The IRS recently adopted final regulations that eliminate the requirement that taxpayers who have made an election under Code Section 83(b) with respect to receipt of restricted property file a copy of that election with their federal income tax return for the year the property was transferred. However, the requirement that a copy of such election be filed with the IRS within 30 days of transfer of restricted property continues to apply.
Under Code Section 83, if property (e.g., stock, LLC interests, partnership interests) is transferred to a service provider (e.g., employee, director, consultant) and that property is restricted for purposes of Code Section 83 (i.e., it is both subject to a substantial risk of forfeiture and non-transferrable), then, unless a timely Code Section 83(b) election, the fair market value of that property (less any amount paid for the property) at the time of vesting will be taxed as compensation income to the service recipient at the time of vesting.
However, if the service provider makes a timely Code Section 83(b) election, then the fair market value of that property (less any amount paid for the property) at the time of transfer will be taxed as compensation income to the service recipient at the time of transfer. In the event the restricted property has increased in value as of any subsequent vesting date, no portion of that increase is taxed as compensation income, but will be taxed to the service provider as capital gain (or loss) (either long-term or short-term, depending on the holding period) upon a later sale of the property.
To make a Code Section 83(b) election, the service provider must file a copy of the election with the IRS within 30 days after the date the property is transferred to the service provider and must also provide a copy to the service recipient (e.g., the employer). Prior to the adoption of these final regulations, the service provider was also required to file a copy of the election with his or her federal income tax return for the year of property transfer.
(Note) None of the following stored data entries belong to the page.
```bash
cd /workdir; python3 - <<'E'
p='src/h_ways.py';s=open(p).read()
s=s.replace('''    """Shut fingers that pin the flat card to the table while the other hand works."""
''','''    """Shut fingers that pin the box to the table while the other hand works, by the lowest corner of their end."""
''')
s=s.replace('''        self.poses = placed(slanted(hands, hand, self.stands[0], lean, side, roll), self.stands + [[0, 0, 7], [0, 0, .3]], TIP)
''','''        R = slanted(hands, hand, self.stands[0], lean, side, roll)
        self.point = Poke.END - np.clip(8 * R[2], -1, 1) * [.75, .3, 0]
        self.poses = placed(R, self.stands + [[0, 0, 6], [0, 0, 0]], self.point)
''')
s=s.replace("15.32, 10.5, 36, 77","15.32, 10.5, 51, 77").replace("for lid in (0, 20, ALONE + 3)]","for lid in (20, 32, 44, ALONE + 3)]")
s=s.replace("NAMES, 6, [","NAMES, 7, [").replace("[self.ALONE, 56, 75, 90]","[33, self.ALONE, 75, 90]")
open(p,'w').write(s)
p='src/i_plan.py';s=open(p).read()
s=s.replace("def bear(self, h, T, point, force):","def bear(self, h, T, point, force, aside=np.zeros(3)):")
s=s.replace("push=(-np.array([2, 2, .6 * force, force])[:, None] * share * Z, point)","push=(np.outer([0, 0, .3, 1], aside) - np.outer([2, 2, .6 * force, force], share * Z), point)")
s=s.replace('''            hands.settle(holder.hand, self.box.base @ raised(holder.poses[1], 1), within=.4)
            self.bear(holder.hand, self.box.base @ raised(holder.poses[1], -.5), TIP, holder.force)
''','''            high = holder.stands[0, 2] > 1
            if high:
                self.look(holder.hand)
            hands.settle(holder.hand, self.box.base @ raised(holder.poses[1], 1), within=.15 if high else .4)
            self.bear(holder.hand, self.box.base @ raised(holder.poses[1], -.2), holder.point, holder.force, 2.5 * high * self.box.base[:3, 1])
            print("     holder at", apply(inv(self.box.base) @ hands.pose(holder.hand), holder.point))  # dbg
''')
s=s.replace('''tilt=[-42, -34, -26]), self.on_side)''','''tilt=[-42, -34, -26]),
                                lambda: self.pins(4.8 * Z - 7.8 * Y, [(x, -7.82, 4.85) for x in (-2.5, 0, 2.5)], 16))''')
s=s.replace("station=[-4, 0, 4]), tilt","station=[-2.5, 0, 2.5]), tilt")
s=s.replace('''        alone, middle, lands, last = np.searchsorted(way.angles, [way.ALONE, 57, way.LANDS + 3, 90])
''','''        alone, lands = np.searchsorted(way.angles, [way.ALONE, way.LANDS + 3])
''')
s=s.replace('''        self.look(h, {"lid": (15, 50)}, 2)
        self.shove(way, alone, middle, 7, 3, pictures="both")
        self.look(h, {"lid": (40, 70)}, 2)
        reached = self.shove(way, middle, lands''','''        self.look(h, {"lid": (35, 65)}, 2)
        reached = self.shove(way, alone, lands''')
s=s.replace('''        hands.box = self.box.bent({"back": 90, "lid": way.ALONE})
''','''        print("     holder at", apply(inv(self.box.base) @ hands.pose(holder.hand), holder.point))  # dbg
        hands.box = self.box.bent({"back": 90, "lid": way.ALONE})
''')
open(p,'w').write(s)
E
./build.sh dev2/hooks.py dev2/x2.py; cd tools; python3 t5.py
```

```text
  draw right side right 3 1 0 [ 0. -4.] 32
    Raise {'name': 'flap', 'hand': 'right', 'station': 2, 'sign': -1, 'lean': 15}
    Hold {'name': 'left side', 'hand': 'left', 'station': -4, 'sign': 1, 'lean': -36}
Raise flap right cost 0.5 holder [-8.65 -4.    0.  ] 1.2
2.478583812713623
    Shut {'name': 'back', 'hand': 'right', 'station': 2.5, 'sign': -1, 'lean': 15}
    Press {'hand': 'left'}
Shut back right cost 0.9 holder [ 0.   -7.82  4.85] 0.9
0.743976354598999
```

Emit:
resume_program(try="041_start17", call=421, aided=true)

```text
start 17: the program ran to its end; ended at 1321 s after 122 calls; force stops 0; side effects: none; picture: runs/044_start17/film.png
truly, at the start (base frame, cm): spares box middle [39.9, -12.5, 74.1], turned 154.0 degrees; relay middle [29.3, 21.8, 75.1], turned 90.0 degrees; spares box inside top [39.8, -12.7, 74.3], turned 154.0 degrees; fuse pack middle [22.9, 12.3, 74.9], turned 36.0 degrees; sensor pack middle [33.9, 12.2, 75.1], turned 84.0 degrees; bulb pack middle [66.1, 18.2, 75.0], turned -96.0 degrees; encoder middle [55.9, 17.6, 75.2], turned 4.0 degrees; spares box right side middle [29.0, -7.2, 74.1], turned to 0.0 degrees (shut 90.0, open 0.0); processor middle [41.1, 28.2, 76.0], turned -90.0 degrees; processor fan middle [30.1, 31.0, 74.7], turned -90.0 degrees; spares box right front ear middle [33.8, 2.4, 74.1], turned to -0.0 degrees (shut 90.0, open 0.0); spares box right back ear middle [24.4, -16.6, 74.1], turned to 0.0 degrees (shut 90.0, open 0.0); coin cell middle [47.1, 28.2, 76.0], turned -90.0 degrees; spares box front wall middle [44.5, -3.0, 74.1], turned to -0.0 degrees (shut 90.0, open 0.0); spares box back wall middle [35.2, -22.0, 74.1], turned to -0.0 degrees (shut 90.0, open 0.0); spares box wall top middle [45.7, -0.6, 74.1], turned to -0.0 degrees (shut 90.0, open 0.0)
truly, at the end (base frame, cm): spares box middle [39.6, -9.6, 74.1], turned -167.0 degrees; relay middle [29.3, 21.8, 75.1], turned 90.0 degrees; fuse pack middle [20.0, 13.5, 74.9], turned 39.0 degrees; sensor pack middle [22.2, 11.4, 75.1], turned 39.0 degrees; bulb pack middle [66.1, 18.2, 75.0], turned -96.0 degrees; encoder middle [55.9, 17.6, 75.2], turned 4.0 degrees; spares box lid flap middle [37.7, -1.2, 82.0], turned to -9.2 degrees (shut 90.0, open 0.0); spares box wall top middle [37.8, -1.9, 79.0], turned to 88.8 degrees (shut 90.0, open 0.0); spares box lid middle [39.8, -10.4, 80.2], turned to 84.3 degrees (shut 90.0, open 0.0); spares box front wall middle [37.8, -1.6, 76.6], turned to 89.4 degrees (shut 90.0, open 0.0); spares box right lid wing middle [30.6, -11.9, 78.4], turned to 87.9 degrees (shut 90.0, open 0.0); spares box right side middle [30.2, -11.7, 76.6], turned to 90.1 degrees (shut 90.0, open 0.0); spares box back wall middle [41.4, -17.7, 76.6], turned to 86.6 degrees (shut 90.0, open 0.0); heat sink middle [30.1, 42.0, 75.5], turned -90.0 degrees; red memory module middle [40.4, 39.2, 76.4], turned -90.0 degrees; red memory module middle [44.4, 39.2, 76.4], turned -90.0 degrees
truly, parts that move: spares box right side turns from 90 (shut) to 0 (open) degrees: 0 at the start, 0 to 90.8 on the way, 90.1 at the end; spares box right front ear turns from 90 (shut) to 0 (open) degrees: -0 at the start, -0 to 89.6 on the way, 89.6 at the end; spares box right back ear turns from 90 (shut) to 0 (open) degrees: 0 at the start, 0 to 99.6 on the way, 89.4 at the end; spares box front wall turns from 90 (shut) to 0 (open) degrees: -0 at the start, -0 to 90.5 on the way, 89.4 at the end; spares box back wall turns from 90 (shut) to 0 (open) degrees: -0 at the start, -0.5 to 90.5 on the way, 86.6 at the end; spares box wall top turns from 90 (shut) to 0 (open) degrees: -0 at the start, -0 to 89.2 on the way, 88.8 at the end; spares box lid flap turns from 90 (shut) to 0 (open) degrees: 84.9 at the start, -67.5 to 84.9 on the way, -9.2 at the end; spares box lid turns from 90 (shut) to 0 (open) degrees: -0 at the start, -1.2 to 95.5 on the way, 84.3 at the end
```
In our ever-increasingly paperless world, many taxpayers have found it difficult to file the Section 83(b) election electronically because many electronic tax form filing platforms do not accommodate the attachment of an electronic copy of the election. In light of the IRS’ goal to have taxpayers file as many tax returns as possible electronically, the IRS determined that eliminating the requirement to file the Code Section 83(b) election with the tax return would be a step towards meeting that goal.
The new final regulations apply for all transfers of restricted property made after January 1, 2016. The IRS did note in the preamble to the new final regulations that taxpayers remain subject to general IRS recordkeeping requirements and must maintain documentation sufficient to show any amount paid for the property upon receipt and to support the tax treatment as reported by the taxpayer.